Covid 19 salgınının dünya genelinde her kesim tarafından yaşanmasıyla birlikte, salgın için riskli gruplar da ortaya çıktı. Bu riskli grupların en başında yer alan kronik hastalıklara sahip insanlar kategorisi birçok insanında, bu hastalıklar nelerdir sorusunu sormasına neden oldu. Psikolojik etkileri olduğu da bilinen kronik hastalıklar nelerdir, bu hastalıklar geçer mi gibi soruların cevabına ulaşmak istiyorsanız, metnimizin geri kalanını okuyabilirsiniz.
Kronik hastalıklar, birçok faktöre bağlı olarak ortaya çıkan ve kişinin yaşamı boyunca devam eden hastalıklar için kullanılan çatı bir kavramdır. Hastalığın başladığı ilk anda, belirtiler henüz tam olarak kendini göstermediği için, kişi ve sağlık sistemi tarafından tespit edilmesi çok zor olabilir. Hangi vücut sisteminde gerçekleştiyse, o bölgedeki organ ve dokuların tam fonksiyon gösterememesi nedeniyle bir takım belirti ve bulgular ortaya çıkabilir. Uzun dönem içerisinde yavaş gelişim gösteren kronik hastalıklar karşısında tıbbi girişimler yanıtsız kalır.

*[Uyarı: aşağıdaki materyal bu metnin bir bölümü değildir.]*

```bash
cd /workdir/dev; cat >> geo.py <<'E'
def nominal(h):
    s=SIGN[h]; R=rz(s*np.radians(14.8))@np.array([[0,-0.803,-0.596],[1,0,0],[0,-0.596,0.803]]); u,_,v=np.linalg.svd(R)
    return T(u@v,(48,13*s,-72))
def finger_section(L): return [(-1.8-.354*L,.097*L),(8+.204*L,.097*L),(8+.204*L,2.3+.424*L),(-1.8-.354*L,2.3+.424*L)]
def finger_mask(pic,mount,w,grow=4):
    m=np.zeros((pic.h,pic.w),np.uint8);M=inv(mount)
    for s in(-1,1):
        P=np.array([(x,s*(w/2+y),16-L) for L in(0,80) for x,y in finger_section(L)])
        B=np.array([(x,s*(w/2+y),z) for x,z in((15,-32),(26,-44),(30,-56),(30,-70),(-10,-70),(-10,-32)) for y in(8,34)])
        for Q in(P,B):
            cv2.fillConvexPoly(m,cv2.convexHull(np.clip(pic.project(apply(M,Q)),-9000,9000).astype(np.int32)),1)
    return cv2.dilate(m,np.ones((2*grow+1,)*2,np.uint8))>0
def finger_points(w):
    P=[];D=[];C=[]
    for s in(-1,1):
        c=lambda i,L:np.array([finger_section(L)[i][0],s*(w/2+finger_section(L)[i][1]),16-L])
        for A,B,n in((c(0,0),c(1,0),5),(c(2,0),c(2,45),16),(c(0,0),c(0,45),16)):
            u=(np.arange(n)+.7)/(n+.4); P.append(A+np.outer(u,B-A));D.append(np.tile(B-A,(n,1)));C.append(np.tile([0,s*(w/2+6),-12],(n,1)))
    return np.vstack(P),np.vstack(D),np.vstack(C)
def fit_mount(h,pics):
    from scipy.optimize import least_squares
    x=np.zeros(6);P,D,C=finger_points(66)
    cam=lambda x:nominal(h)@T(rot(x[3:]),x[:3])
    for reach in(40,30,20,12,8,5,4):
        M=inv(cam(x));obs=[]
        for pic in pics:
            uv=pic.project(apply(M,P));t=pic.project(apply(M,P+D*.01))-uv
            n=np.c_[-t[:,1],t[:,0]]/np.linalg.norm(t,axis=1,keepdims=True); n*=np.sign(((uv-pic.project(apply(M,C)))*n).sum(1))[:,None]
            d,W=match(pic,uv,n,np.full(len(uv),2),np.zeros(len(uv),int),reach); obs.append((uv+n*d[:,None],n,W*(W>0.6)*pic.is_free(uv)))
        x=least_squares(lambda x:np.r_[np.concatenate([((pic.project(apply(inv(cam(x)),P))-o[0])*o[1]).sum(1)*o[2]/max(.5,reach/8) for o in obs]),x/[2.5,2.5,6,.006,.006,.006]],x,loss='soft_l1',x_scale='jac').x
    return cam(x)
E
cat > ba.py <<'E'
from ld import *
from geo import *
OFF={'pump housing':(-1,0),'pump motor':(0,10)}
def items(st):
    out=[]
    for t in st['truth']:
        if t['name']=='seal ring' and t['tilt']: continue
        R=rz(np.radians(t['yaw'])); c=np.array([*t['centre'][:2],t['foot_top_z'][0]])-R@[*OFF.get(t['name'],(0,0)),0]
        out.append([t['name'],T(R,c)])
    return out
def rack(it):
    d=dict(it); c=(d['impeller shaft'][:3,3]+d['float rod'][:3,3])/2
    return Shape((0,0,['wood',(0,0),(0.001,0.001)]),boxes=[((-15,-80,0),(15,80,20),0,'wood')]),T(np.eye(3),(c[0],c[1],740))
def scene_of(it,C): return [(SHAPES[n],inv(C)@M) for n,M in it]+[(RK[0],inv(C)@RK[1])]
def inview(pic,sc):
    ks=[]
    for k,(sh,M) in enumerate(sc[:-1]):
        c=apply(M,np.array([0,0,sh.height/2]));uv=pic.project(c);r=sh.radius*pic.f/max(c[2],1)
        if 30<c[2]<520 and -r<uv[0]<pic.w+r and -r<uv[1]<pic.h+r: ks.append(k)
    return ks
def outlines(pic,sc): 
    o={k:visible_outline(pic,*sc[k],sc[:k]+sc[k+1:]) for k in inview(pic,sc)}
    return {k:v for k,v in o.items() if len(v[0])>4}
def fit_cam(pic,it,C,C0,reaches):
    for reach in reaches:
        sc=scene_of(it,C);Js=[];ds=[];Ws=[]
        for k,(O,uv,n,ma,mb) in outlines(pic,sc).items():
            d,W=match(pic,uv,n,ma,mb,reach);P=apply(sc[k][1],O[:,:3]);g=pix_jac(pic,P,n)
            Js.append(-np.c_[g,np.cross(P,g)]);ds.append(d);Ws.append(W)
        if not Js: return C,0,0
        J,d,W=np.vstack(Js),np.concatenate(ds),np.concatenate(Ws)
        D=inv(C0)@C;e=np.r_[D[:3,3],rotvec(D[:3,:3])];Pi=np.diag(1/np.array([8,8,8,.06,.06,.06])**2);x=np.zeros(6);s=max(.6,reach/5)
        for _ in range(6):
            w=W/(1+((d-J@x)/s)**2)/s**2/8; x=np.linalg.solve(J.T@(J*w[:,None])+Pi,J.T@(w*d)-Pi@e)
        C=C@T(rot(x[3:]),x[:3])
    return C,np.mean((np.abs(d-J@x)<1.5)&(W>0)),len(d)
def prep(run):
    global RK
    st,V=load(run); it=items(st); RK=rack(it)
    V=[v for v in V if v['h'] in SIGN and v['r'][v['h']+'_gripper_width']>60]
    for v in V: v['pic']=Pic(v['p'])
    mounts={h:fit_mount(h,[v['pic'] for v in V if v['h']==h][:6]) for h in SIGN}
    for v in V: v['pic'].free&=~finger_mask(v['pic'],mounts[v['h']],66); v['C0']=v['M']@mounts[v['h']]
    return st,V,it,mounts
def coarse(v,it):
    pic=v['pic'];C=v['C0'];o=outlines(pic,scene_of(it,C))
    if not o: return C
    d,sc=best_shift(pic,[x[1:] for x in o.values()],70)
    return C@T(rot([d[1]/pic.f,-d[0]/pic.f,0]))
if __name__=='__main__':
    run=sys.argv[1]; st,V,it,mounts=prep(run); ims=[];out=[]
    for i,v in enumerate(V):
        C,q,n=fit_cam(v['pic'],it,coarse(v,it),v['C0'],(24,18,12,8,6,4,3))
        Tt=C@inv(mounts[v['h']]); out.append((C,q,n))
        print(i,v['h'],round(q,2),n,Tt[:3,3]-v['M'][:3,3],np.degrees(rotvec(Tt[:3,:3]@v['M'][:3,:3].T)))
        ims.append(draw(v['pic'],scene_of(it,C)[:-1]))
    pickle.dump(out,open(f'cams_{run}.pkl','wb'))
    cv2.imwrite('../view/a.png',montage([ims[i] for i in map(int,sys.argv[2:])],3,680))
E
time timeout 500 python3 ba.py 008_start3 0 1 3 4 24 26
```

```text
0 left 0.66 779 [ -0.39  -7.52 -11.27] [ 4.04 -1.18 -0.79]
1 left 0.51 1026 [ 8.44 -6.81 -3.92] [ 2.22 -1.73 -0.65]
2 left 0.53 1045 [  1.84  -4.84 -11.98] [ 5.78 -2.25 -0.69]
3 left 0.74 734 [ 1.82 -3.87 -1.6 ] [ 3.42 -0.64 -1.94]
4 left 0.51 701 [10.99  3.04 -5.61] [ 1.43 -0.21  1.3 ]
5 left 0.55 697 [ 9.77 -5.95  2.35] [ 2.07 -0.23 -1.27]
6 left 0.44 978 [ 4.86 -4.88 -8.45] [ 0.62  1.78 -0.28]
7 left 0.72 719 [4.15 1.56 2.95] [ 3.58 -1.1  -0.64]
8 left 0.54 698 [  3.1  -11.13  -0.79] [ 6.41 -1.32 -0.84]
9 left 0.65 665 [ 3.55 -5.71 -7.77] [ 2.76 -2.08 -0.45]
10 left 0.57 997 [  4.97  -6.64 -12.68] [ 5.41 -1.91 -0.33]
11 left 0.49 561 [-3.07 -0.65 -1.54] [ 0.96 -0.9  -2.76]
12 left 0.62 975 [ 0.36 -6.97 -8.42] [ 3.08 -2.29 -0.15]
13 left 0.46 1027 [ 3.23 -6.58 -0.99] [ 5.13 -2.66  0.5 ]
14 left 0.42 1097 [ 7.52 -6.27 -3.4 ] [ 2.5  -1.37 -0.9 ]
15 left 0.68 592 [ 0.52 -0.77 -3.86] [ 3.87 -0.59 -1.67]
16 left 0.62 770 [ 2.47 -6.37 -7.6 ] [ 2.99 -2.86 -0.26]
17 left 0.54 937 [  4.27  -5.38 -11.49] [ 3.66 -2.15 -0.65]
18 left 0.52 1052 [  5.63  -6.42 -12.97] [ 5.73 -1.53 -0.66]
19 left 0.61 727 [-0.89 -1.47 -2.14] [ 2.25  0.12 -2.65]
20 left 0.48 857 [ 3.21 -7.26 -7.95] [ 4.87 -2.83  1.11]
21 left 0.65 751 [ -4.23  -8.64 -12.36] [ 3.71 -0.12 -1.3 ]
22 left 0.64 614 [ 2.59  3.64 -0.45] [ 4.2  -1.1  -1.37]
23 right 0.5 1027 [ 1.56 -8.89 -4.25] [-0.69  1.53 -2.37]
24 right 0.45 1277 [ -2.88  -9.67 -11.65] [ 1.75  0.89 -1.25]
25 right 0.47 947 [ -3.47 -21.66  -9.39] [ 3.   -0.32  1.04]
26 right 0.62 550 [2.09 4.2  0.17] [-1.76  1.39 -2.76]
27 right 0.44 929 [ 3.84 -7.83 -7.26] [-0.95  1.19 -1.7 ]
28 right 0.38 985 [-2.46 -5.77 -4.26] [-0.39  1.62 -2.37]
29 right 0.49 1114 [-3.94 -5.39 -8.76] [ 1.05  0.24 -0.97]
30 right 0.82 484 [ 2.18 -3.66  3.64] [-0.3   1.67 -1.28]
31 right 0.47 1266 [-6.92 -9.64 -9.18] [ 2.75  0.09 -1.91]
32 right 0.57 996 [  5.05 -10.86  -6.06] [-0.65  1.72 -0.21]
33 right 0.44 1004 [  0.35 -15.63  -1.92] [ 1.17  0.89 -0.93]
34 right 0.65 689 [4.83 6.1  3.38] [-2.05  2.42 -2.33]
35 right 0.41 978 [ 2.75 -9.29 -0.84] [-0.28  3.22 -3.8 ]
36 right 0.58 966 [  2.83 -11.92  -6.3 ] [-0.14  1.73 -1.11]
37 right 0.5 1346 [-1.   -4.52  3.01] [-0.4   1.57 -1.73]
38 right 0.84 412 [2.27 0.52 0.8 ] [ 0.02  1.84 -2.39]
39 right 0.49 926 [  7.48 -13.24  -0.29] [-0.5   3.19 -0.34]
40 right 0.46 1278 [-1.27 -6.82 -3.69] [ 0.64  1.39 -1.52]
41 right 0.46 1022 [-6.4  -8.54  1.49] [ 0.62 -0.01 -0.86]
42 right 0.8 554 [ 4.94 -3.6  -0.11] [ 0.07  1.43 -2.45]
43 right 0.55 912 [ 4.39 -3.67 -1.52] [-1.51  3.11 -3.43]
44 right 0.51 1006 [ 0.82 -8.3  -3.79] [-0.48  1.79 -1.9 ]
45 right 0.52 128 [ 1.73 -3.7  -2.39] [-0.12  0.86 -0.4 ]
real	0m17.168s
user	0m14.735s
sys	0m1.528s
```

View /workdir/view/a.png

Bununla birlikte hastalığın derecesini azaltmak ve öz bakımında kişinin işlevini ve sorumluluğunu en üst düzeye çıkarmak için periyodik izlem ve destek bakım gerektiren durumlardır. Kontrol edici ilaçlar ve tedavi yöntemleri ile kontrol altına alınabilirler. Hastalık sürecinin uzun süreli olması nedeniyle ağrı, halsizlik ve duygu durum bozuklukları gibi ek belirtiler, kişinin gündelik yaşamının parçası haline gelir. Kişinin iş yapabilme kabiliyetinde azalma gelişir. Bu nedenle kronik hastalıklar aynı zamanda bir iş gücü kaybı sebebi olarak karşımıza çıkmaktadır. Hastalıkların uzun süreli oluşu, zaman içerisinde kişide psikososyal bozuklukların ortaya çıkmasına neden olur. Üzüntü, öfke, çaresizlik, öz güven kaybı, başkalarına bağımlı olma endişesi ve depresyon, kronik hastalıklara eşlik eden psikolojik belirtilerdendir.
Hastalık Kontrol ve Koruma Merkezi (CDC) ve Dünya Sağlık Örgütü (WHO), birtakım hastalıkları kronik hastalık tanımı içerisinde değerlendirmiştir, bu hastalıkların en sık görülenleri:
Kalp ve damar hastalıkları
Bazı kanser türleri
Tip 2 Şeker hastalığı
Obezite
Eklem iltihabı (Artrit)
Kronik solunum yolu hastalıkları (KOAH ve astım)
Bazı deri hastalıkları (Sedef)
Kan dolaşımında bulunan yağ yapıda moleküllerin damarların çeperinde birikmesiyle sinsice ilerleyen ve belirti verdiğinde genellikle ilerlemiş olan kronik hastalıklardır. Damar tıkanması süreci, kalbi besleyen damarlarda meydana gelirse kalp krizi, beyni besleyen damarlarda meydana gelirse de inme tablosu ortaya çıkar.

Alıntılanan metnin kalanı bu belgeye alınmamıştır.